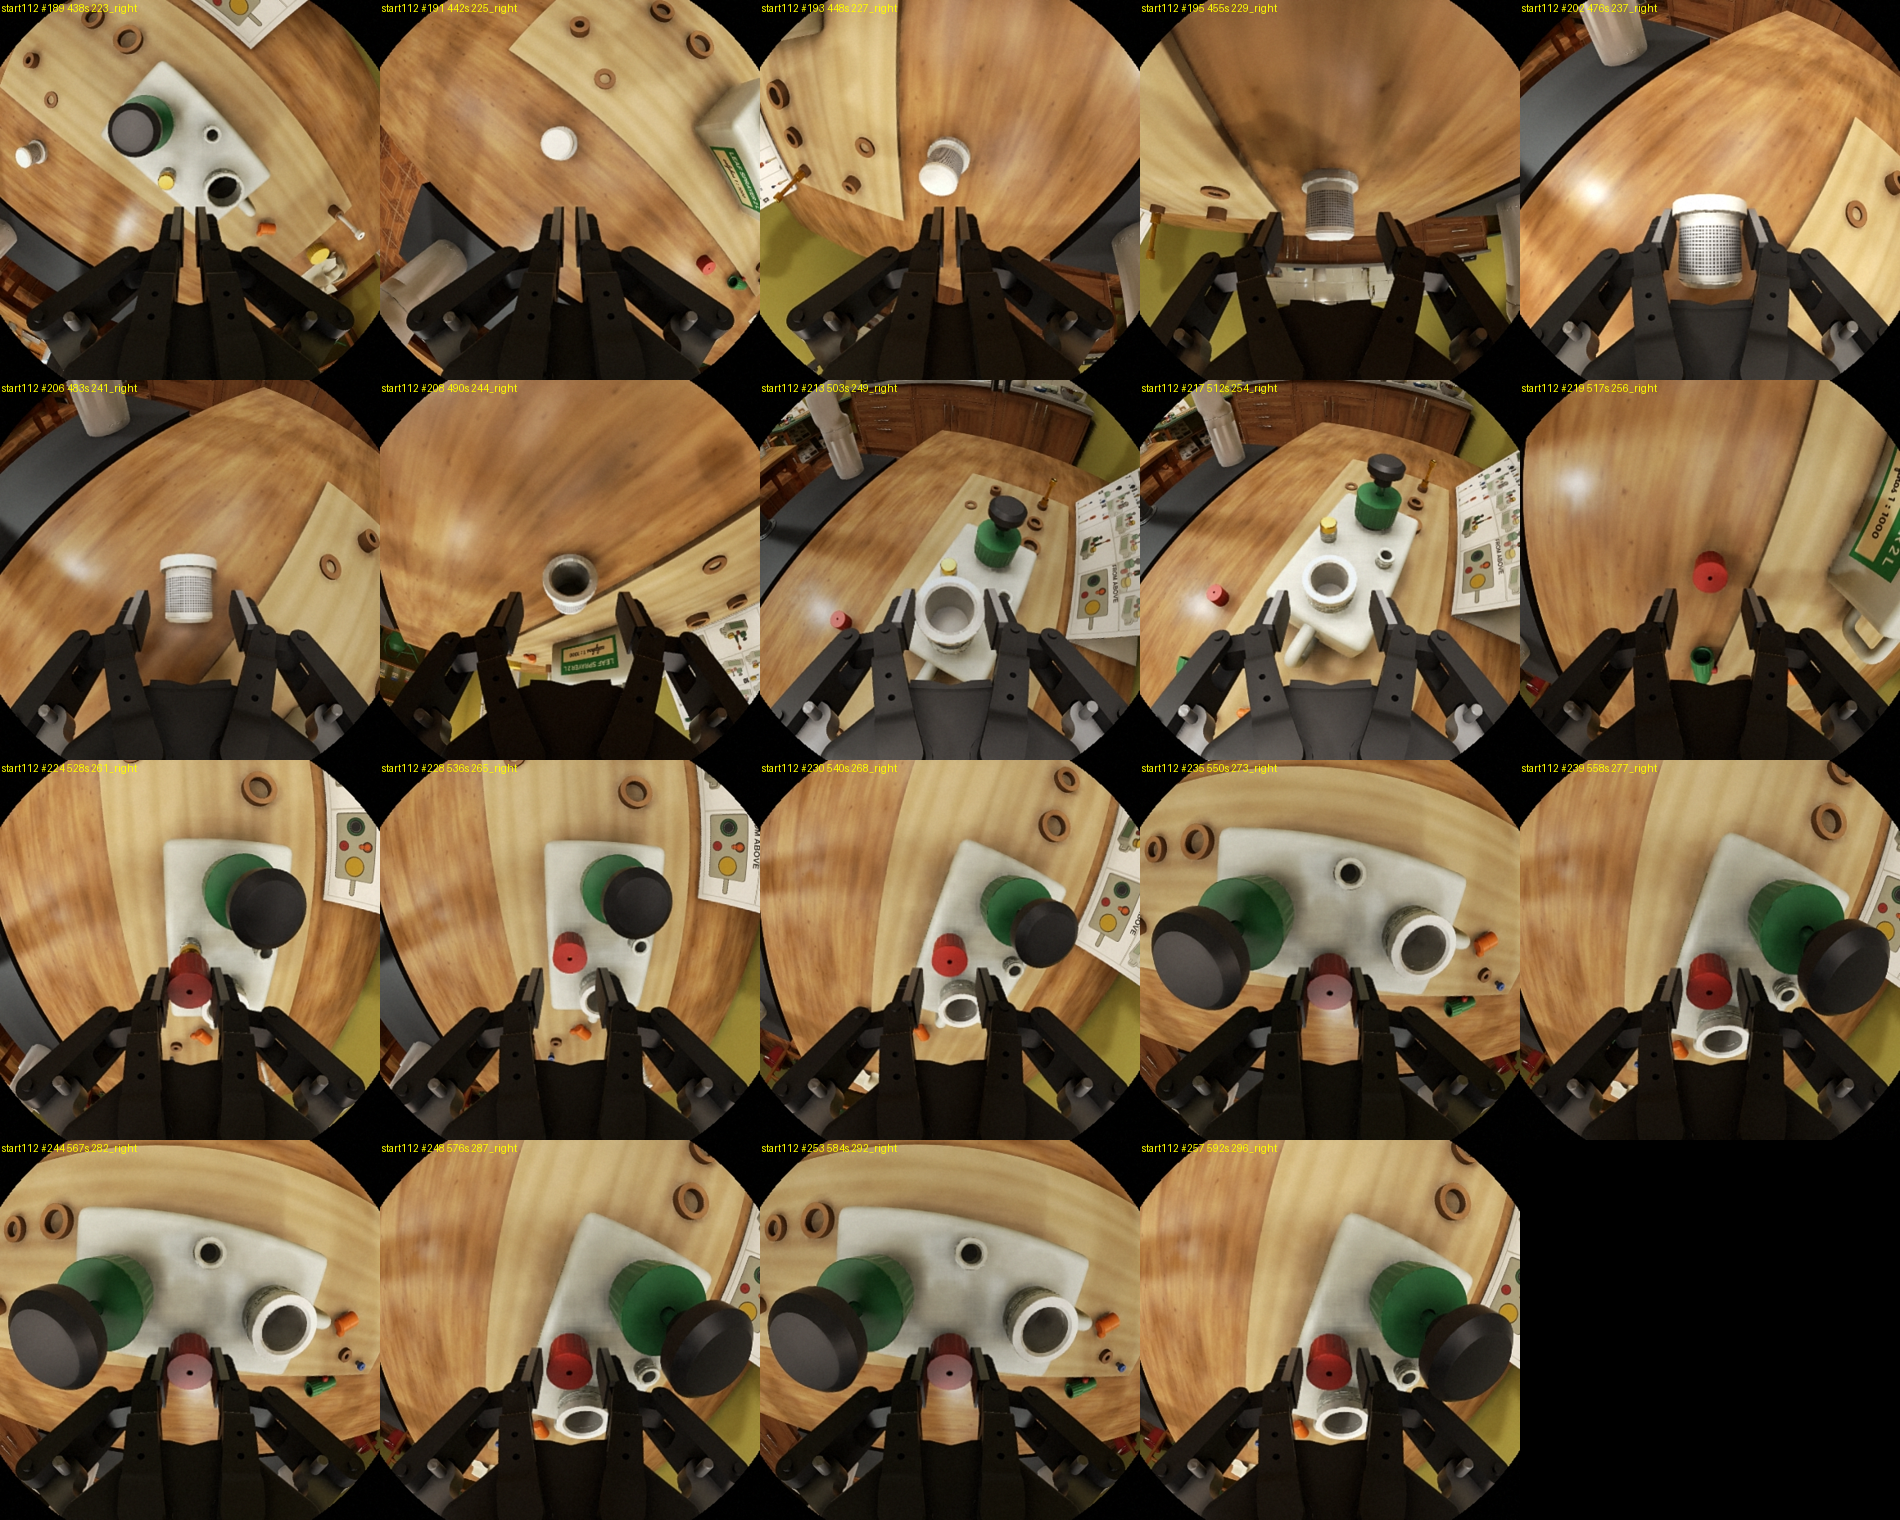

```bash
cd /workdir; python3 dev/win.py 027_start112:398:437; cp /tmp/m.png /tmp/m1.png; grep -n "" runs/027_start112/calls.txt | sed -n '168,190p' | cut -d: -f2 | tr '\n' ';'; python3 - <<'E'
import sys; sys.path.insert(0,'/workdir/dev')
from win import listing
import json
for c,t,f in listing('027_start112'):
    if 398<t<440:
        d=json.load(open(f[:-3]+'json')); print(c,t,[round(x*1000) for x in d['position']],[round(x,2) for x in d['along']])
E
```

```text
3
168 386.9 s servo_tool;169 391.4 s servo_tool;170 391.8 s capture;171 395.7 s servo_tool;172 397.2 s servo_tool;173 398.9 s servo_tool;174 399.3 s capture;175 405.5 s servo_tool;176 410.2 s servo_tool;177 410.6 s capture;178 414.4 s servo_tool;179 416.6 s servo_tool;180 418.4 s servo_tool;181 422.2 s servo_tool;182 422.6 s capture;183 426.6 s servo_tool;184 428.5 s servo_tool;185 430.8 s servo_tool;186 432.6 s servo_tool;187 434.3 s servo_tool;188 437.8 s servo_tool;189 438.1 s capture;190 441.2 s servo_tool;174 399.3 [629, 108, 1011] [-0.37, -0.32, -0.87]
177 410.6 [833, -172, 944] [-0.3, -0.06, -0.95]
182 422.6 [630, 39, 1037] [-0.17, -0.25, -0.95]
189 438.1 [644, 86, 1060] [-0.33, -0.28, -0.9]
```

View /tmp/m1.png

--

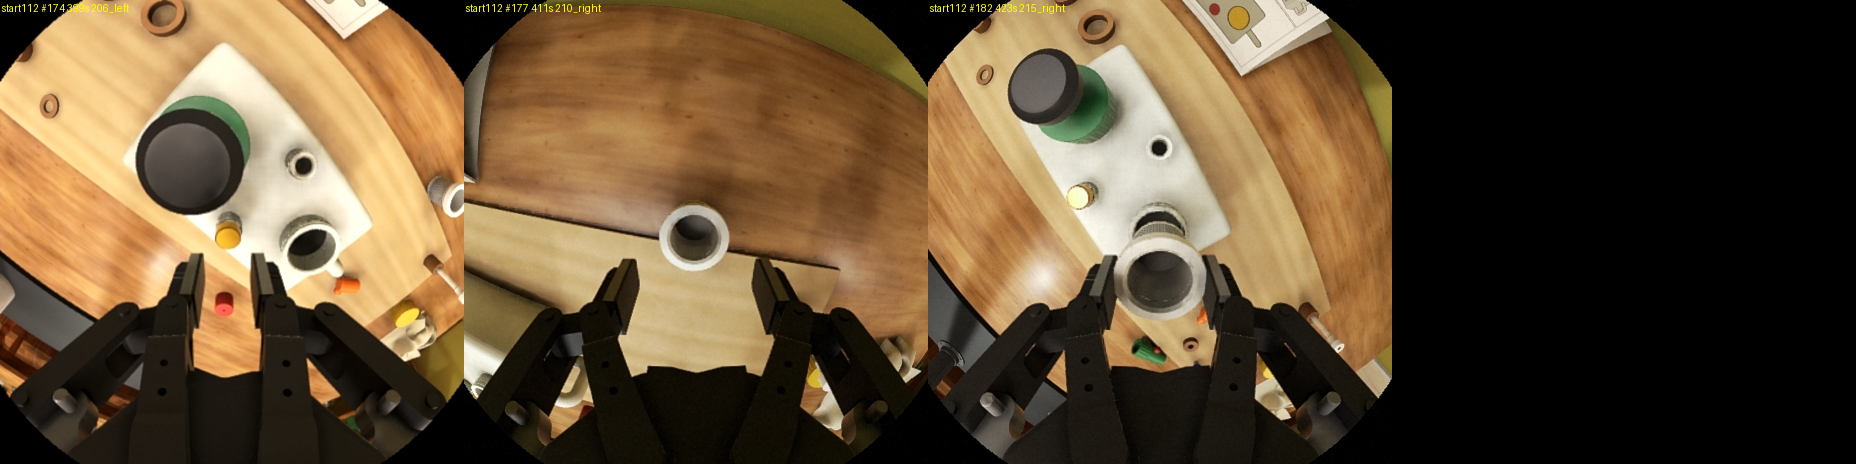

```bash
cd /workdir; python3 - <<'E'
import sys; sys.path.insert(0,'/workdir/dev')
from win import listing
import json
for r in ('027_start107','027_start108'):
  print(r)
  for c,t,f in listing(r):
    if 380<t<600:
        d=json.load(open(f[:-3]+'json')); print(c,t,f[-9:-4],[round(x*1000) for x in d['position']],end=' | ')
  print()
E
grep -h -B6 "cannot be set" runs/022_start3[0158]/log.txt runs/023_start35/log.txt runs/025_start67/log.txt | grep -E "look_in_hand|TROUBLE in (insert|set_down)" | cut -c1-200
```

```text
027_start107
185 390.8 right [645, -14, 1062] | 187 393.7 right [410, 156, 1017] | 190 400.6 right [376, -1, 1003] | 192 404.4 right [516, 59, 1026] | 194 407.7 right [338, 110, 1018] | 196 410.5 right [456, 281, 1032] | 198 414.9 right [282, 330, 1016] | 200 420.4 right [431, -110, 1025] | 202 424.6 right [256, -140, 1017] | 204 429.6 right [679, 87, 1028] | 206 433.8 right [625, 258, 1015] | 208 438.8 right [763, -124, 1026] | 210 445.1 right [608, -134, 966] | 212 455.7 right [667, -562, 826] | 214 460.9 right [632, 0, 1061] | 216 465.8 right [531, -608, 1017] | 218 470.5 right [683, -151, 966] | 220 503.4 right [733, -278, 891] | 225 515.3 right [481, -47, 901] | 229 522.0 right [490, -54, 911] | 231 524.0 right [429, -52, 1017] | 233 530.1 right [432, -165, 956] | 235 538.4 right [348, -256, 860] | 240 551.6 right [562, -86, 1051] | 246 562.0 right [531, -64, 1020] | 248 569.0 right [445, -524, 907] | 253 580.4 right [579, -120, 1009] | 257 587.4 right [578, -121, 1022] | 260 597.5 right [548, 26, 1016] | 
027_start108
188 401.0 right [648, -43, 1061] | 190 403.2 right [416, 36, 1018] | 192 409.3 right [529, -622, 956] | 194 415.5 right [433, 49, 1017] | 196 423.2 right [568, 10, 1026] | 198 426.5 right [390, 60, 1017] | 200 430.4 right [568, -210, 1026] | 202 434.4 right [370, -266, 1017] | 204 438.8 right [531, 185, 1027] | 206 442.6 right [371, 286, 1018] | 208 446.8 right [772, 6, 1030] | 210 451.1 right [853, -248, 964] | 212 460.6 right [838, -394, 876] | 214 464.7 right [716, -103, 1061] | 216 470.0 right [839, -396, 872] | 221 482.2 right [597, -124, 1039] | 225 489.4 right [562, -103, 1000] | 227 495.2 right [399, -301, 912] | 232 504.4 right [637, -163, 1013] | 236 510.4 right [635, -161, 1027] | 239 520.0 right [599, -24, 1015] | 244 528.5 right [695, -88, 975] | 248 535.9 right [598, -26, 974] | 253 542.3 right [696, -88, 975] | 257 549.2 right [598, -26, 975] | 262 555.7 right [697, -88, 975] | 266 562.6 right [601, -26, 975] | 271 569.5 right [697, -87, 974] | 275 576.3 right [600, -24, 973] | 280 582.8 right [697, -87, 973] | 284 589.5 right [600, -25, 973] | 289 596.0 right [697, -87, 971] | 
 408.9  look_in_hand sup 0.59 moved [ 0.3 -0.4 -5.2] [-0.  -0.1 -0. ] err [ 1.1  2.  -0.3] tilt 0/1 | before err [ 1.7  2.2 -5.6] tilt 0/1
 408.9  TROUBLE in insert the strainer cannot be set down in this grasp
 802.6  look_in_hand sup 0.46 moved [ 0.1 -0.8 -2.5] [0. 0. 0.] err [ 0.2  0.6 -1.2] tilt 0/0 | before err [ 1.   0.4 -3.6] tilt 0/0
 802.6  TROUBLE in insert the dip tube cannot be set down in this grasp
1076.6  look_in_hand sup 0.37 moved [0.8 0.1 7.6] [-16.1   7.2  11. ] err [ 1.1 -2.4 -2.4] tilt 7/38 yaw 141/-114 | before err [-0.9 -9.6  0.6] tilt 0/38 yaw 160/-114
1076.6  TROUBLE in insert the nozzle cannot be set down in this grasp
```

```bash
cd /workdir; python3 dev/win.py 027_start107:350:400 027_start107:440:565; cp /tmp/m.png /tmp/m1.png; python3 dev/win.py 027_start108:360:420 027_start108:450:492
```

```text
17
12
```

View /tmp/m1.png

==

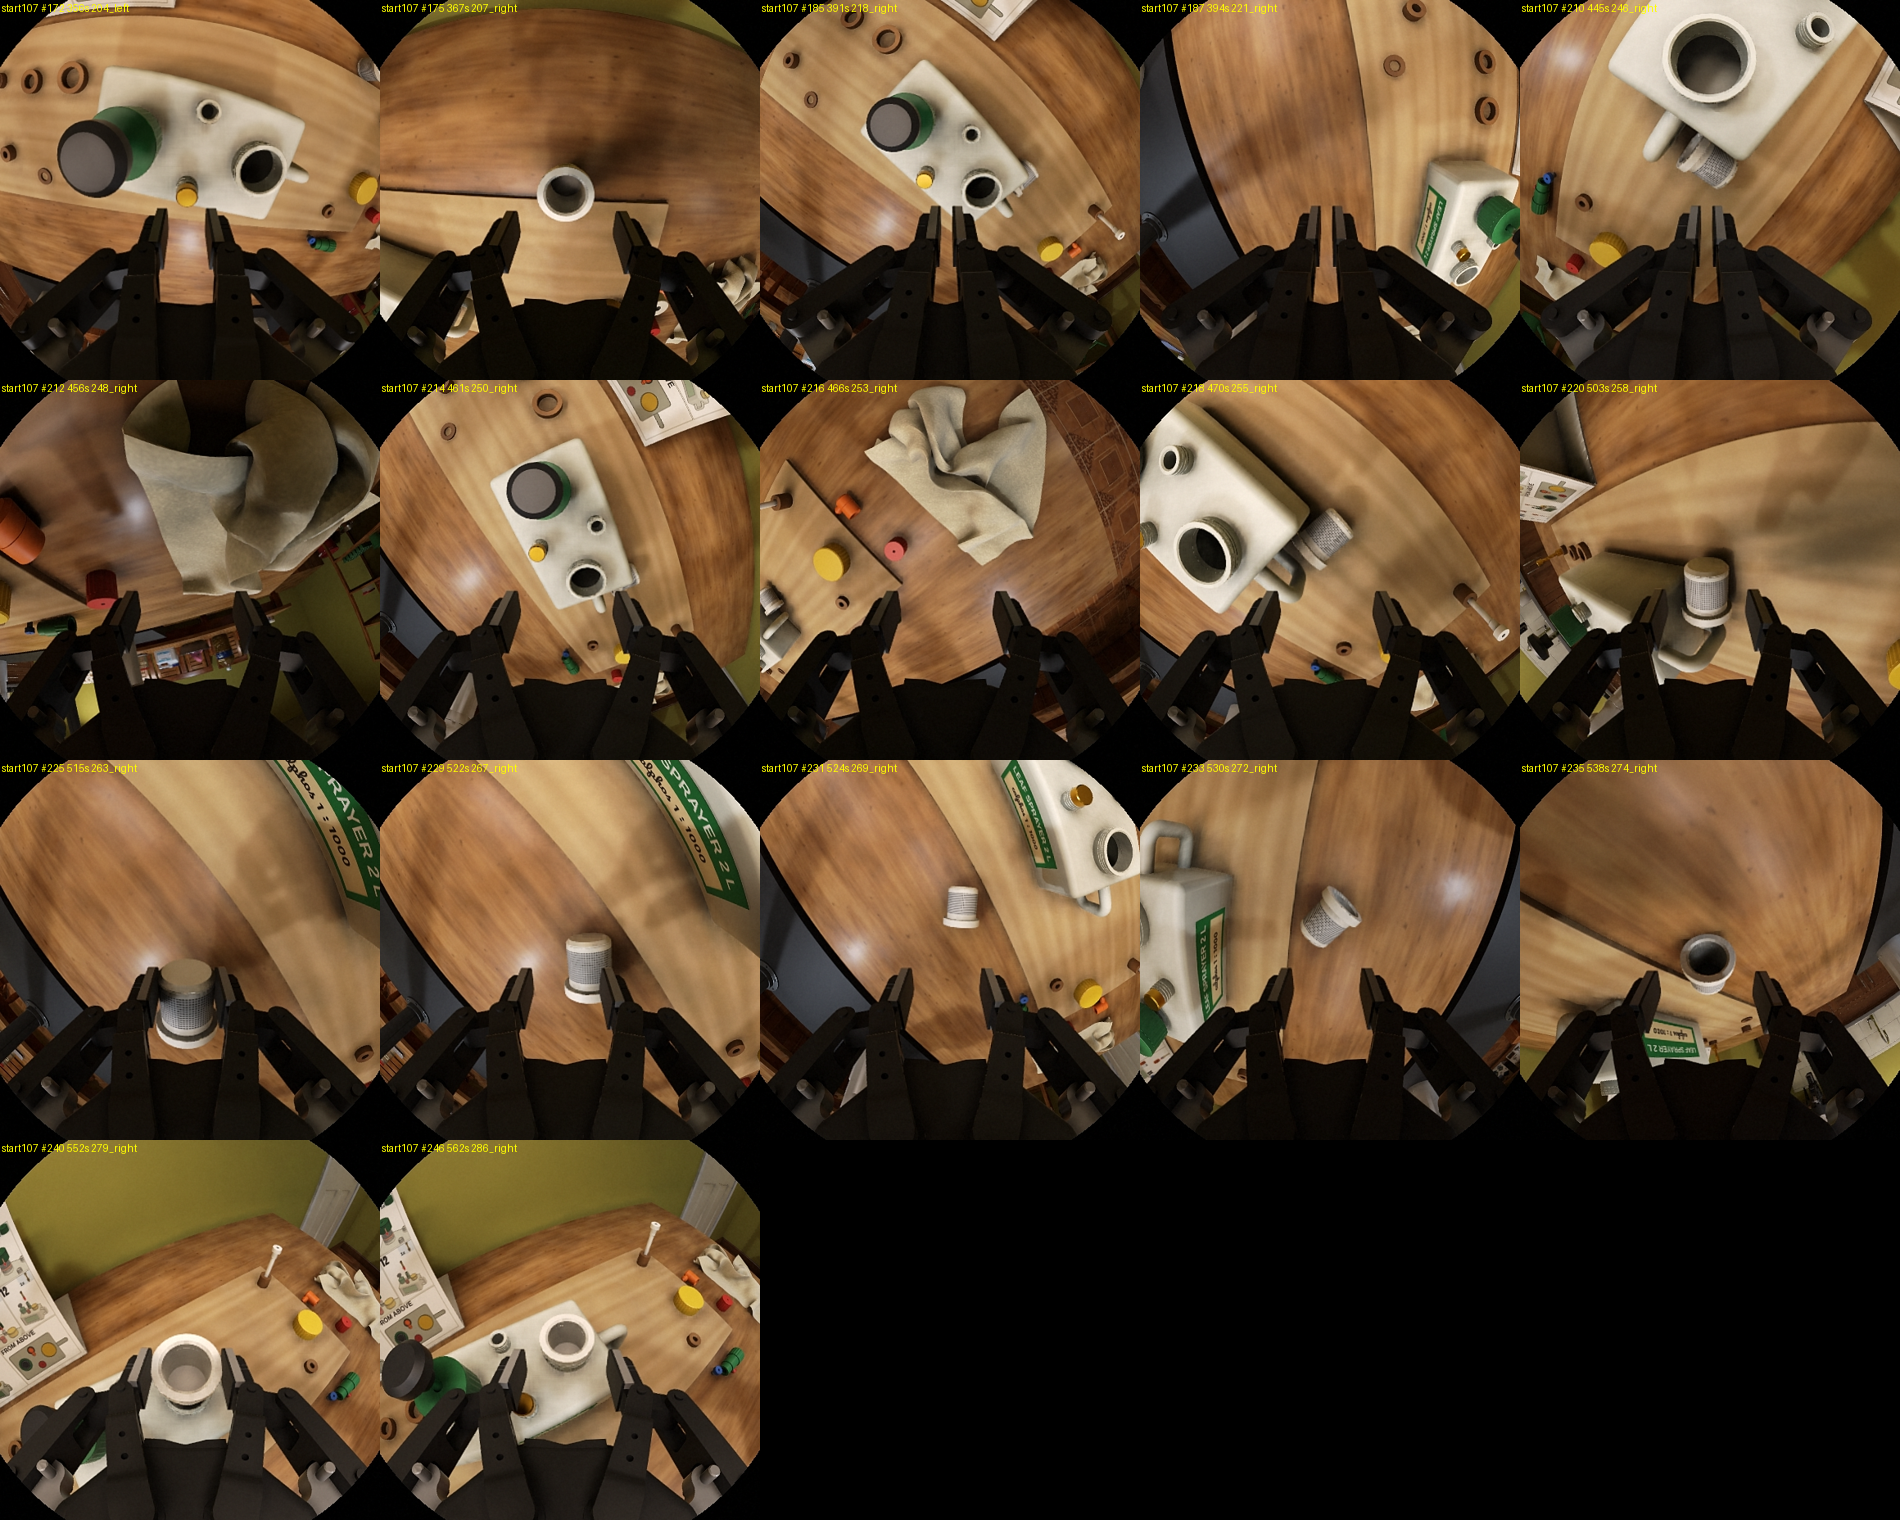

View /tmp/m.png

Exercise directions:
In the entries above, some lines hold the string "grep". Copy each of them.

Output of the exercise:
cd /workdir; python3 dev/win.py 027_start112:398:437; cp /tmp/m.png /tmp/m1.png; grep -n "" runs/027_start112/calls.txt | sed -n '168,190p' | cut -d: -f2 | tr '\n' ';'; python3 - <<'E'
grep -h -B6 "cannot be set" runs/022_start3[0158]/log.txt runs/023_start35/log.txt runs/025_start67/log.txt | grep -E "look_in_hand|TROUBLE in (insert|set_down)" | cut -c1-200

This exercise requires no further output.